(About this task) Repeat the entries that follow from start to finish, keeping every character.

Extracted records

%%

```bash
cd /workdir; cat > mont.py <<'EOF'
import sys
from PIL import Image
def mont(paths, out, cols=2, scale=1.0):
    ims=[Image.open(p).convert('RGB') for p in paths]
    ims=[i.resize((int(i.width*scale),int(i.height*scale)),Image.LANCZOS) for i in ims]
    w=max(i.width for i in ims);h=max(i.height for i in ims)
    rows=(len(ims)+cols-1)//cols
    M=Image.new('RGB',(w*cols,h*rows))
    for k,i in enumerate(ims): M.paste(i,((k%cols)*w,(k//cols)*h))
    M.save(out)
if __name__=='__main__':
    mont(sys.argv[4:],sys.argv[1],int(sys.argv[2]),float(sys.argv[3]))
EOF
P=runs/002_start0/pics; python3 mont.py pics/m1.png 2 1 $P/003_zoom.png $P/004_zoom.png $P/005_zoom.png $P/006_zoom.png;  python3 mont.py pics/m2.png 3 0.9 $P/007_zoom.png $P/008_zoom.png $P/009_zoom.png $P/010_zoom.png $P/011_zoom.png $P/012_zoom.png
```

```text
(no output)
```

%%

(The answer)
```bash
cd /workdir; cat > mont.py <<'EOF'
import sys
from PIL import Image
def mont(paths, out, cols=2, scale=1.0):
    ims=[Image.open(p).convert('RGB') for p in paths]
    ims=[i.resize((int(i.width*scale),int(i.height*scale)),Image.LANCZOS) for i in ims]
    w=max(i.width for i in ims);h=max(i.height for i in ims)
    rows=(len(ims)+cols-1)//cols
    M=Image.new('RGB',(w*cols,h*rows))
    for k,i in enumerate(ims): M.paste(i,((k%cols)*w,(k//cols)*h))
    M.save(out)
if __name__=='__main__':
    mont(sys.argv[4:],sys.argv[1],int(sys.argv[2]),float(sys.argv[3]))
EOF
P=runs/002_start0/pics; python3 mont.py pics/m1.png 2 1 $P/003_zoom.png $P/004_zoom.png $P/005_zoom.png $P/006_zoom.png;  python3 mont.py pics/m2.png 3 0.9 $P/007_zoom.png $P/008_zoom.png $P/009_zoom.png $P/010_zoom.png $P/011_zoom.png $P/012_zoom.png
```

```text
(no output)
```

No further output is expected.